La « Dommage » qui a secoué le monde du golf

McIlroy n’a pas retenu ses coups quand on lui a tendu le micro. Il a directement interpellé Rahm, déclarant que c’est « vraiment dommage » que le bulldozer espagnol ait rejeté le cadre qui aurait permis aux golfeurs du LIV de conserver leur adhésion au DP World Tour avec un calendrier allégé, mais toujours engagé. Ce n’était pas une punition draconienne, c’était un compromis. Jouer quelques tournois, garder sa carte, et rester éligible pour les compétitions qui comptent.

Mais Rahm a vu les choses différemment. Il a immédiatement répliqué, accusant le DP World Tour de tenter de « faire chanter » les joueurs qui ont fait le saut vers la ligue soutenue par l’Arabie saoudite. Le mot d’ordre ? Six tournois du DP World Tour par an pour garder vivants les rêves de Ryder Cup. Rahm a qualifié cela de tactique d’intimidation visant à punir les joueurs pour leurs choix de carrière.

  • La position de Rory : « On ne peut pas avoir le beurre et l’argent du beurre. Le DP World Tour a proposé une voie. Jon l’a regardée et a claqué la porte. C’est dommage pour les fans, et c’est dommage pour la Ryder Cup. »
  • La riposte de Rahm : « Il ne s’agit pas de loyauté, mais de contrôle. Ils essaient de nous acculer avec cette obligation de six tournois. Ce n’est pas de la négociation, c’est du chantage. »

L'éléphant dans la pièce : la Ryder Cup

Allons droit au but et parlons de ce que cela signifie réellement : Bethpage Black, 2027. Le public new-yorkais est déjà en train d’aiguiser ses insultes. Si Rahm n’est pas dans cet avion pour Long Island parce qu’il a refusé de jouer quelques tournois à Dubaï ou en Afrique du Sud, c’est une catastrophe pour l’équipe européenne. McIlroy le sait. Et franchement, tous les fans de golf aux États-Unis se lèchent secrètement les babines à l’idée d’un trou grand comme Rahm dans le roster européen.

L’argument de Rahm tient la route – forcer des gars qui voyagent déjà en jet privé aux quatre coins du globe pour le LIV à ajouter six étapes supplémentaires est un casse-tête logistique. Mais le point de McIlroy est plus percutant : la Ryder Cup n’est pas un droit, c’est un privilège. Elle est construite sur le dos des tournées nationales. Tu veux représenter le continent ? Tu dois te montrer sur le tour du continent.

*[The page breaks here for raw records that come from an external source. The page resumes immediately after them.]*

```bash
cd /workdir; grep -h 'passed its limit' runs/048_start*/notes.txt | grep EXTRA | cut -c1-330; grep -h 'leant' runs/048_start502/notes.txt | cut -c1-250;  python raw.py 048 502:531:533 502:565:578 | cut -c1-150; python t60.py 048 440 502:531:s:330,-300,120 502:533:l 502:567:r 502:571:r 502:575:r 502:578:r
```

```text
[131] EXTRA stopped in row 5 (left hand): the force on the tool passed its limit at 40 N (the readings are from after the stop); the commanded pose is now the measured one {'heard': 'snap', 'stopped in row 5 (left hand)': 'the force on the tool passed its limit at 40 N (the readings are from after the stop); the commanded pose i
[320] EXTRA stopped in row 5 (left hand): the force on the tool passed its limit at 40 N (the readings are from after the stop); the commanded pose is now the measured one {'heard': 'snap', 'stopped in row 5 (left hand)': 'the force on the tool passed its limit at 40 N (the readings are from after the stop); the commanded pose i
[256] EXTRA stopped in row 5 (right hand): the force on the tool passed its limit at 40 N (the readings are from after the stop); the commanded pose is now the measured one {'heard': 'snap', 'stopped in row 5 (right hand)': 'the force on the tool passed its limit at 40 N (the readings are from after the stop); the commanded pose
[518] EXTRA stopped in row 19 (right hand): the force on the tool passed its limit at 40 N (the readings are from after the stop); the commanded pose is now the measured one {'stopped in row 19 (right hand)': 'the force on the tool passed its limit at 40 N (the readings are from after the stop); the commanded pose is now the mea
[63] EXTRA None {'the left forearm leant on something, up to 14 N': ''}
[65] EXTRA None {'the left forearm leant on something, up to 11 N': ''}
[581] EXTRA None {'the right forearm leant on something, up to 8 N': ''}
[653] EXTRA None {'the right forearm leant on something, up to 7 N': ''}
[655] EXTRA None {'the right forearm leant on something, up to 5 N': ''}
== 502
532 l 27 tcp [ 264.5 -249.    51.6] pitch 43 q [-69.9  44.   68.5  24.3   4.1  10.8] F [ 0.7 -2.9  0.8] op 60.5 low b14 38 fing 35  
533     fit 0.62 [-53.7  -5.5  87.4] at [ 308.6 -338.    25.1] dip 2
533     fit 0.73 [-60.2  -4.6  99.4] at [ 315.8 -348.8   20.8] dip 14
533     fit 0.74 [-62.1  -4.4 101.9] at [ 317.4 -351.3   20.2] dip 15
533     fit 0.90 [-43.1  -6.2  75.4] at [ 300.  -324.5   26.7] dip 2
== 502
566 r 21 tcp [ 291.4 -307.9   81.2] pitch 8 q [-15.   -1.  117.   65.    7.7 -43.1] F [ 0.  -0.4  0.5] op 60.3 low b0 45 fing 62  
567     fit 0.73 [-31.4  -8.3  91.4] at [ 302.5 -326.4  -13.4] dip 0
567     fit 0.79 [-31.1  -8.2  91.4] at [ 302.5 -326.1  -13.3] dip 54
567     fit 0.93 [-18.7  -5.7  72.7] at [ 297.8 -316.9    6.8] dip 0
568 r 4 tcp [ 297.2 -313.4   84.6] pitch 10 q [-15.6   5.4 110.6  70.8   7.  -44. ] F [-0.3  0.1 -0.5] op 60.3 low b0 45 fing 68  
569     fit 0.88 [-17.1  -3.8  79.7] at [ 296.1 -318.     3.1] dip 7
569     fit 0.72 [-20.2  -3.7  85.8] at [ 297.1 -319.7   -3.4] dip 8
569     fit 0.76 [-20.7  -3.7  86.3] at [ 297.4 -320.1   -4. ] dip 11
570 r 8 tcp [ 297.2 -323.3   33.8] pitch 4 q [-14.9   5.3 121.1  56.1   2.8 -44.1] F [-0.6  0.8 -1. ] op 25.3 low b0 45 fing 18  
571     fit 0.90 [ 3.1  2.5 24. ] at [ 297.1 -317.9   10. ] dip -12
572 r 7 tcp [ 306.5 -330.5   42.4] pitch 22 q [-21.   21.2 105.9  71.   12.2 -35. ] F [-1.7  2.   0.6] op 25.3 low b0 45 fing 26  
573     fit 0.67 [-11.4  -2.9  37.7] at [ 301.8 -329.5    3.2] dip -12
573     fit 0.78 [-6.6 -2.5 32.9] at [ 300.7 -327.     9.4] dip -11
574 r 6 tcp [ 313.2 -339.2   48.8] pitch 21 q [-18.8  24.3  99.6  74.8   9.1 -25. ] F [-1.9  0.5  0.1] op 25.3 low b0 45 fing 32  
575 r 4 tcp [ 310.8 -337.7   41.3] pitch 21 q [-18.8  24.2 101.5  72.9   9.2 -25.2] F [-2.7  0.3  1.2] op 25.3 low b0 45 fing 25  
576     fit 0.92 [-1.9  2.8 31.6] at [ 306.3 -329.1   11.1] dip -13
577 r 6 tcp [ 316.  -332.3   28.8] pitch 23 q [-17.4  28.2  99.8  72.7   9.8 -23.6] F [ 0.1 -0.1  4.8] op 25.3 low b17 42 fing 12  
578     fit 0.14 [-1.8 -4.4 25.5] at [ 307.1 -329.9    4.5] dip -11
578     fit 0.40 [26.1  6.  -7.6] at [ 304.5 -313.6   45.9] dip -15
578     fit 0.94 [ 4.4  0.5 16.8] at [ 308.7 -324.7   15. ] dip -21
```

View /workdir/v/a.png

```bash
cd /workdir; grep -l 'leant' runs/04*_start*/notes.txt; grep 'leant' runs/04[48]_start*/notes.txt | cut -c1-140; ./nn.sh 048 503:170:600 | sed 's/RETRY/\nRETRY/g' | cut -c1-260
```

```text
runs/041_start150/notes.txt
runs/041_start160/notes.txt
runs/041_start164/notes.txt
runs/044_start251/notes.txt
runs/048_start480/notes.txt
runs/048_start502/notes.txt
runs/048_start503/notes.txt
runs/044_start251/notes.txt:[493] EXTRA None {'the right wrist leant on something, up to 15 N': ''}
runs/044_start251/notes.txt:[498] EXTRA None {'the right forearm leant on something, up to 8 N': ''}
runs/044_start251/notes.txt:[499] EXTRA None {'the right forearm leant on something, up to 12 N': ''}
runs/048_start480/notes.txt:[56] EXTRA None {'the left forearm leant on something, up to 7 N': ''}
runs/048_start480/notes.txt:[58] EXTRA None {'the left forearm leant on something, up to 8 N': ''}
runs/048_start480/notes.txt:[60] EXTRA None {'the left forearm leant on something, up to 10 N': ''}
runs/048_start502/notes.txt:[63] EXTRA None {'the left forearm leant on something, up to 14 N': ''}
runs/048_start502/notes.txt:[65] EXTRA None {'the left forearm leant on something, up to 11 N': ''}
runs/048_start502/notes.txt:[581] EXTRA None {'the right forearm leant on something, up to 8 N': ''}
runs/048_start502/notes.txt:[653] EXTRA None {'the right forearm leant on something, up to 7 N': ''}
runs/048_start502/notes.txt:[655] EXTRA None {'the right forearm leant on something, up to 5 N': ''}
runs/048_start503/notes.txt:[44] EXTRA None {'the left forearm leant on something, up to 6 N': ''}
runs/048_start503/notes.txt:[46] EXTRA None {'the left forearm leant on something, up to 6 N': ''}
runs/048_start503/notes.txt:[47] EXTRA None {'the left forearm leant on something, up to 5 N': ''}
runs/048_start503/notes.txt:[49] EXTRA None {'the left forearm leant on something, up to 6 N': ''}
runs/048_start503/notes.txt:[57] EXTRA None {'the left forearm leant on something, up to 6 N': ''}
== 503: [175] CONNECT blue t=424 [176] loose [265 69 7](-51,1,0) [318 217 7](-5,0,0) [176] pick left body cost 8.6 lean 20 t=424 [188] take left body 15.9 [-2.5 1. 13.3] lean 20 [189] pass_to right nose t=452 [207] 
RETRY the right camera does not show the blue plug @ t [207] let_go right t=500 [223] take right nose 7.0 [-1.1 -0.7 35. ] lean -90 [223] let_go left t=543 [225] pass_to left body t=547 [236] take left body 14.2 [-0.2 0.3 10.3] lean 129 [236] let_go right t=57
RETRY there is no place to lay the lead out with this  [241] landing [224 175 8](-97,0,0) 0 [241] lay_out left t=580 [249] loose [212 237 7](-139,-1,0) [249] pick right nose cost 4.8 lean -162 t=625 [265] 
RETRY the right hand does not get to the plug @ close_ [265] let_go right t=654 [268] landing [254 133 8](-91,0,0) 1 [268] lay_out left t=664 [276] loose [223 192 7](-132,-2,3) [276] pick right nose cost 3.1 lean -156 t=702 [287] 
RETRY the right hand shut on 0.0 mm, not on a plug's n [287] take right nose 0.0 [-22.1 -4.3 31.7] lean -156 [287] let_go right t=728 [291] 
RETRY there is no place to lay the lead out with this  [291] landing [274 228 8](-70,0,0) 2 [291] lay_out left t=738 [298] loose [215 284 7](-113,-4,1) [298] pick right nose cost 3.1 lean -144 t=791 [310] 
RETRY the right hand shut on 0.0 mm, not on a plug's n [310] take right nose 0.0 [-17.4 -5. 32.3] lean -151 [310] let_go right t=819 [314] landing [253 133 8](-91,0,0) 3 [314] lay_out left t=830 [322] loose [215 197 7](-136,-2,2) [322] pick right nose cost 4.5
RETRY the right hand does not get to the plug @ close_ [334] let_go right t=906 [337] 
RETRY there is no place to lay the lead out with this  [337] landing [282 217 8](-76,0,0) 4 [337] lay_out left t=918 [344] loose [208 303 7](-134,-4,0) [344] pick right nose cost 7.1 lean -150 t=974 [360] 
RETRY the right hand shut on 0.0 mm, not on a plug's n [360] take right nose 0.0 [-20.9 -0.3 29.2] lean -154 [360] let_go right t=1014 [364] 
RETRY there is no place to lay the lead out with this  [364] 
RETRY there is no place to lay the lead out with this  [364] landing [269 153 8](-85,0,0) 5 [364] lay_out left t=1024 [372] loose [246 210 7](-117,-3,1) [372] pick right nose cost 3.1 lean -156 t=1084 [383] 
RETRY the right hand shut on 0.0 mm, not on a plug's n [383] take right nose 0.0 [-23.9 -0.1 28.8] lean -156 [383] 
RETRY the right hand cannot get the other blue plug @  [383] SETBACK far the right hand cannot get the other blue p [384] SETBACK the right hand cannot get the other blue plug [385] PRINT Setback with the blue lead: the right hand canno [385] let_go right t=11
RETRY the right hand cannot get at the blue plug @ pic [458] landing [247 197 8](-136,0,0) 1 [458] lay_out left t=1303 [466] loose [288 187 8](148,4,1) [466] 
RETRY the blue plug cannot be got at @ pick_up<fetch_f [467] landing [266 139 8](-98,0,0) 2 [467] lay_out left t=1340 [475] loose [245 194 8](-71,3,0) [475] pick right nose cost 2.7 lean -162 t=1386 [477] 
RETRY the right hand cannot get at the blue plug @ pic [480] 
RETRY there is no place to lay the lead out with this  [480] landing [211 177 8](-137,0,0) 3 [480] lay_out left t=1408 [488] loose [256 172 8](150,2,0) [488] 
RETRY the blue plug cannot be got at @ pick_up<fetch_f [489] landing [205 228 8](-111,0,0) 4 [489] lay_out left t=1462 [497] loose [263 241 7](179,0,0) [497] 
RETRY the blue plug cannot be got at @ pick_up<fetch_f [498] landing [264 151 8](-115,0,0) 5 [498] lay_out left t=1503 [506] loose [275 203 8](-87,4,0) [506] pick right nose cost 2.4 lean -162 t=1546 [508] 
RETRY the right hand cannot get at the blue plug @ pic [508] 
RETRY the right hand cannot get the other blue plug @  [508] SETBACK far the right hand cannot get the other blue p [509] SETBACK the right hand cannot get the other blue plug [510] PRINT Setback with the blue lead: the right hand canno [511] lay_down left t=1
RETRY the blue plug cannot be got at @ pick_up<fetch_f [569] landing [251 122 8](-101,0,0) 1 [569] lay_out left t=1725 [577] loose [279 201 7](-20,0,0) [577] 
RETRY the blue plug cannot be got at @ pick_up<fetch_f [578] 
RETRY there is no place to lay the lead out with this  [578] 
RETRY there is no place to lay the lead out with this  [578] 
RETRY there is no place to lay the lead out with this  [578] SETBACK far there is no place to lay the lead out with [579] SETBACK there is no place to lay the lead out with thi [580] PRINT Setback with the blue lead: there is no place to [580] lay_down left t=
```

McIlroy : la conscience du circuit ?

Qu’on l’aime ou qu’on le déteste, Rory s’est positionné comme celui qui est prêt à dire tout haut ce que les autres pensent tout bas. Il a été le critique le plus virulent de la sécession du LIV, non pas parce qu’il s’inquiète pour son propre compte en banque – le gars est à l’abri du besoin pour la vie – mais parce qu’il croit sincèrement en l’écosystème du golf professionnel. Il voit le DP World Tour comme le terreau des futures stars européennes. Si des gars comme Rahm le snobent, quel message cela envoie-t-il aux gamins qui se donnent à fond sur le Challenge Tour ?

Ce n’est plus juste une histoire de « il a dit, elle a dit ». C’est une fracture qui pourrait définir la prochaine décennie du golf masculin. Rory brandit le drapeau de la tradition et de l’accessibilité. Jon brandit celui de la liberté des joueurs et s’insurge contre ce qu’il perçoit comme le dernier souffle d’un monopole.

Une chose est sûre : la prochaine fois que ces deux-là seront réunis – si jamais ils le sont encore – les banalités sur le premier départ seront glaciales. Et en tant que fan ? Je suis prêt à savourer chaque seconde de ce malaise.